The plight of the South African teacher and government pension plans

By Matthew Lester

Matthew Lester: Rhodes Business School professor, tax and financial planning specialist
Matthew Lester: Rhodes Business School professor, tax and financial planning specialist

Perhaps the most hapless lot in the new RSA are the teachers employed by the department of education. Most are just longing for the day that they can retire or just quit and start something else.

But there is a problem – teachers have a lousy track record at doing anything but teaching. ‘Matthew you fool, ‘my bratwacker Dad would say ,’that’s  why we became teachers in the first place. Those who can’t – teach. Those who can’t teach – lecture. And those who can’t lecture – consult.’

Every day South Africa’s teachers are being tempted with ‘quit, cash in their pensions and start again?’

Some may even score a million or more. And that’s a nifty sum if you have a loan-shark on your case, a stuffed up car and three kids called ‘Money, more money and even more money’

Then come rafts of financial advisors claiming they can beat the state pension fund.  Some should be shot at dawn.

I have an official policy never to give advice to teachers. So here is my call on a teachers predicament…

Rumours abound that teachers are going to be shafted by amendments contained in the income tax act that become effective next year. Some even make the press. These rumours are b%llsh%t. Actually the GEPF has a nifty pension guarantee of an annual increase of 75% of inflation that would cost a fortune to replace privately.

The teacher that serves 30 plus years on the Government Employee Pension Fund and retires post 60 is pretty well funded for retirement compared to others. And the pre-1998 service ranks for a healthy tax-break. Then add a state subsidised medical aid. All this is worth far more than a poke in the eye.

If a teacher retires before 60 a penalty of 0,33% per month is applied to the actuarial value of the fund. This leaves early retirement between 50 and 60, like failure, not an option. For ‘fifty something’ teachers they could lose out on both years of service and up to a further 40% of the actuarial value. And they will never catch that up in the few years before retirement.

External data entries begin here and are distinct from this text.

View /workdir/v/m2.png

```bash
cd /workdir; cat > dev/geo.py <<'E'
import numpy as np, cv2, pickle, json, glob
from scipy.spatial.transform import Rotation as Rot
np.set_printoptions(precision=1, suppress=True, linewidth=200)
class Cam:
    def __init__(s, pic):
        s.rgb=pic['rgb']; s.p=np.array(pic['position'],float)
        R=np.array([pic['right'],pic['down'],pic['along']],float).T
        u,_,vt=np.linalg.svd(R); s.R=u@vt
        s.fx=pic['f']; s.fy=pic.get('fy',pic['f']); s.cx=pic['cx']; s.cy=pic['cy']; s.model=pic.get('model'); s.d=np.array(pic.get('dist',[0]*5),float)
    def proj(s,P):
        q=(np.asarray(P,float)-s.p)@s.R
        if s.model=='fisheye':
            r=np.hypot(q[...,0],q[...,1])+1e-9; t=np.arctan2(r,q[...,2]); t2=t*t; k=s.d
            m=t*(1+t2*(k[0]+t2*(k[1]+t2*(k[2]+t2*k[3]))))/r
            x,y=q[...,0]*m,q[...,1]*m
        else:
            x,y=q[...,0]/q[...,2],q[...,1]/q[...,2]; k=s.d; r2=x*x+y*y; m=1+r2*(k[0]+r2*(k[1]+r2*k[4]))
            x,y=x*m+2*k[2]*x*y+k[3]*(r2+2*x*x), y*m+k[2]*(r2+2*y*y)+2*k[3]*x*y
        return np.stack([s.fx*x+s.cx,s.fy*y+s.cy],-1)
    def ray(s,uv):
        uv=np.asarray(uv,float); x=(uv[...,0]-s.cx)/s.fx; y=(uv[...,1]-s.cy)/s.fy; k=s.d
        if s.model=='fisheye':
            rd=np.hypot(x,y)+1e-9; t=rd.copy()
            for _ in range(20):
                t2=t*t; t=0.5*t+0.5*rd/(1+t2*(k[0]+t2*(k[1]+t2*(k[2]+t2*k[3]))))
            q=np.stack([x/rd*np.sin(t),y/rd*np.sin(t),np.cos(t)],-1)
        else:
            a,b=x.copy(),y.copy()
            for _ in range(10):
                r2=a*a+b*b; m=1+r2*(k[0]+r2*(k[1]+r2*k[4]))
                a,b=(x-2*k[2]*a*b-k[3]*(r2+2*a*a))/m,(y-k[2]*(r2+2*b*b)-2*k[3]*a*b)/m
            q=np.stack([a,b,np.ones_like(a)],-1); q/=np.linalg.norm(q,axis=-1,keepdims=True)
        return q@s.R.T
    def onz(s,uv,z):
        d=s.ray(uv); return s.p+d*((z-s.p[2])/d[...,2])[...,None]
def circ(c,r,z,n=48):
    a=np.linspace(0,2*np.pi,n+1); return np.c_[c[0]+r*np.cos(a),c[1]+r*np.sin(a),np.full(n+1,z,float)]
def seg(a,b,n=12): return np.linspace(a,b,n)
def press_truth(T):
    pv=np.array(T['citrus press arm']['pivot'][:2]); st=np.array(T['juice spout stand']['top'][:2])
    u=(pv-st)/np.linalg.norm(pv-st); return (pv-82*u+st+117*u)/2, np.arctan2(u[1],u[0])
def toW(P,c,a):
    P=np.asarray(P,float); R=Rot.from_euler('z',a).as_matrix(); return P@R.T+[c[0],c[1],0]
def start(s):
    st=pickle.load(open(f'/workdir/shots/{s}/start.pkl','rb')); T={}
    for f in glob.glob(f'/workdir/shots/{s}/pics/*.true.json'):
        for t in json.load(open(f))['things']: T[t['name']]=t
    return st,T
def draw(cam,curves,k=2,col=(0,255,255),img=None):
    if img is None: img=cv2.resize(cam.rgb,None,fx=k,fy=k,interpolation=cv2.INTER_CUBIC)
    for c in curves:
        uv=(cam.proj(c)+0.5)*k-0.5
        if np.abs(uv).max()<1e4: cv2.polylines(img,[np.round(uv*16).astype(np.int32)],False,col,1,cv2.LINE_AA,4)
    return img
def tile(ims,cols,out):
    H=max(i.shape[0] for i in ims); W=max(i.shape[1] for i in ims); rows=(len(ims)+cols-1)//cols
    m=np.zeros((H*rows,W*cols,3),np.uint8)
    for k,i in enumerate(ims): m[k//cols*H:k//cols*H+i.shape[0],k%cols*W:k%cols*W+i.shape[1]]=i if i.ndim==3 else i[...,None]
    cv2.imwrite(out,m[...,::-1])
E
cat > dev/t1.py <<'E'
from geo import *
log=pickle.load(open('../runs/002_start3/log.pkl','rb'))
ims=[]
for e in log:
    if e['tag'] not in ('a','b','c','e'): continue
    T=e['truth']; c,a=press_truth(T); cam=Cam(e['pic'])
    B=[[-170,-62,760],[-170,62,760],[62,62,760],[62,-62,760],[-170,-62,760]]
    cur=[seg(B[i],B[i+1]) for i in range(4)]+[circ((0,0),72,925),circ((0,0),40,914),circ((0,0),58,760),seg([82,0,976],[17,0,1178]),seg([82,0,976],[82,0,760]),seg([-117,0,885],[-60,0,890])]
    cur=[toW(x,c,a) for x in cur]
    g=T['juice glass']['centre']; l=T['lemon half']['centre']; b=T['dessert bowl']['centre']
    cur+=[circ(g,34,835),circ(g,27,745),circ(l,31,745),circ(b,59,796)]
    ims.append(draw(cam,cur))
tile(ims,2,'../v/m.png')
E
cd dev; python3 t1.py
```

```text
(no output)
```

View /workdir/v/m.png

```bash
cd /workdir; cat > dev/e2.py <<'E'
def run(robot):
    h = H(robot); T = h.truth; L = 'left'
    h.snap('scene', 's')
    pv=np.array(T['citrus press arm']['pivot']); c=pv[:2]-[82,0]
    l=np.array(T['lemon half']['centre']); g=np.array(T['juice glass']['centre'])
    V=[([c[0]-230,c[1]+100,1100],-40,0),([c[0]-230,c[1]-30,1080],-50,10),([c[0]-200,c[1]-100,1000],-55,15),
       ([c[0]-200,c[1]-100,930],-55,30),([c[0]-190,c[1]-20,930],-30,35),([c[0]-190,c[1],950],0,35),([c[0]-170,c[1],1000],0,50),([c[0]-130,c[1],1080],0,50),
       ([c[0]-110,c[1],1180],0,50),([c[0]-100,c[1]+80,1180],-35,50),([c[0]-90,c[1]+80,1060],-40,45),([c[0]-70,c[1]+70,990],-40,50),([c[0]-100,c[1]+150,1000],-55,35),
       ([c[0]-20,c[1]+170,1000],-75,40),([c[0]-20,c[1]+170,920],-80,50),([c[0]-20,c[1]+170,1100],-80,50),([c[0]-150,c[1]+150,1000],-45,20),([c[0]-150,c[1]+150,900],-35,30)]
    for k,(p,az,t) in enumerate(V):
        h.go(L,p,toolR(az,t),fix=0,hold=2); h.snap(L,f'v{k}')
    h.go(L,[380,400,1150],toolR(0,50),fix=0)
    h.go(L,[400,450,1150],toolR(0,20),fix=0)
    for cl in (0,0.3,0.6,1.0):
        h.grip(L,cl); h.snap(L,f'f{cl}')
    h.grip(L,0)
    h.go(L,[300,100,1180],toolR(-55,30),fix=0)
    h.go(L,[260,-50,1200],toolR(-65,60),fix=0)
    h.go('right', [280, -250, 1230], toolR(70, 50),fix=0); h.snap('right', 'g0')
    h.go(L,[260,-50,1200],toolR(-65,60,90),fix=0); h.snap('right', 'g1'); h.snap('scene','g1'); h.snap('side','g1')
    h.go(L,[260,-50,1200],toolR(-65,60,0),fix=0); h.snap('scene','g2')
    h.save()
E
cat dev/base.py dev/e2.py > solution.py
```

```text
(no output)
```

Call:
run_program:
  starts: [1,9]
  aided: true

But the result may differ if teachers win lotto jackpots or stand to inherit the earth. Few do…

Teachers over the age of 45 with 20 years service should see it through to 60 to get past the early retirement penalty. This all leaves teachers over 45 ‘married to the school bell’. And perhaps that’s what is keeping the department of education going. Which is pretty sick.

But there is an interesting conundrum on whether to retire at 60 or 65. Retirement at 60 means that the teacher still has at least a crack at finding part-time employment that may supplement the pension until 70. If retirement is postponed to 65 the prospects of starting up again are really grim.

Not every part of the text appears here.